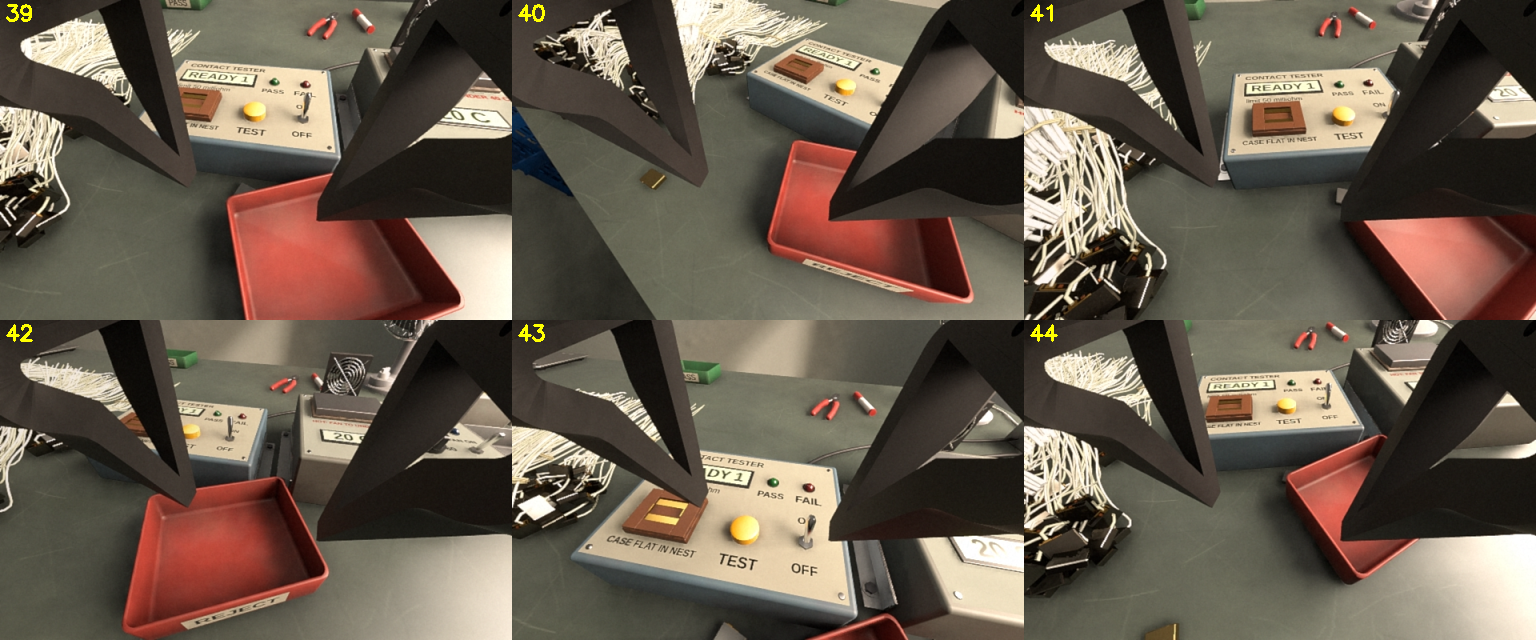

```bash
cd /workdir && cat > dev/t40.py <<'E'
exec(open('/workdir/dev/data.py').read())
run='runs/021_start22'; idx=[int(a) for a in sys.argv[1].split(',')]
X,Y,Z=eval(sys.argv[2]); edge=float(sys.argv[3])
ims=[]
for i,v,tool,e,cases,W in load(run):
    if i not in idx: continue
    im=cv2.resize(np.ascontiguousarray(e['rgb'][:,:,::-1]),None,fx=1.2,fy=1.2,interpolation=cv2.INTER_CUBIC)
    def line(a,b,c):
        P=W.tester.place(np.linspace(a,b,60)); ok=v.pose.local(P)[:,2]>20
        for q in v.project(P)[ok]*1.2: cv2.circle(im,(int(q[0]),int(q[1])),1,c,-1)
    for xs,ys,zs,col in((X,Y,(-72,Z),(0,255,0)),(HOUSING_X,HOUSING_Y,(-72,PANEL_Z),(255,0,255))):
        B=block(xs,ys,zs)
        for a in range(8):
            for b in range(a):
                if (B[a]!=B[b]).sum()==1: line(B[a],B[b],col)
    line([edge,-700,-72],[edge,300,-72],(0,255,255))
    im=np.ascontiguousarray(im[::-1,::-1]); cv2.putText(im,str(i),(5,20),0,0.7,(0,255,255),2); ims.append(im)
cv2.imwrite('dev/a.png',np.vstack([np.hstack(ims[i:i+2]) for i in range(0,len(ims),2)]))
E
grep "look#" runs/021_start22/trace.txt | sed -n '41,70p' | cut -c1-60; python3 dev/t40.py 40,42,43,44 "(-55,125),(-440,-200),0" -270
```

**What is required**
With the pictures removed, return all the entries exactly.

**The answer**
```bash
cd /workdir && cat > dev/t40.py <<'E'
exec(open('/workdir/dev/data.py').read())
run='runs/021_start22'; idx=[int(a) for a in sys.argv[1].split(',')]
X,Y,Z=eval(sys.argv[2]); edge=float(sys.argv[3])
ims=[]
for i,v,tool,e,cases,W in load(run):
    if i not in idx: continue
    im=cv2.resize(np.ascontiguousarray(e['rgb'][:,:,::-1]),None,fx=1.2,fy=1.2,interpolation=cv2.INTER_CUBIC)
    def line(a,b,c):
        P=W.tester.place(np.linspace(a,b,60)); ok=v.pose.local(P)[:,2]>20
        for q in v.project(P)[ok]*1.2: cv2.circle(im,(int(q[0]),int(q[1])),1,c,-1)
    for xs,ys,zs,col in((X,Y,(-72,Z),(0,255,0)),(HOUSING_X,HOUSING_Y,(-72,PANEL_Z),(255,0,255))):
        B=block(xs,ys,zs)
        for a in range(8):
            for b in range(a):
                if (B[a]!=B[b]).sum()==1: line(B[a],B[b],col)
    line([edge,-700,-72],[edge,300,-72],(0,255,255))
    im=np.ascontiguousarray(im[::-1,::-1]); cv2.putText(im,str(i),(5,20),0,0.7,(0,255,255),2); ims.append(im)
cv2.imwrite('dev/a.png',np.vstack([np.hstack(ims[i:i+2]) for i in range(0,len(ims),2)]))
E
grep "look#" runs/021_start22/trace.txt | sed -n '41,70p' | cut -c1-60; python3 dev/t40.py 40,42,43,44 "(-55,125),(-440,-200),0" -270
```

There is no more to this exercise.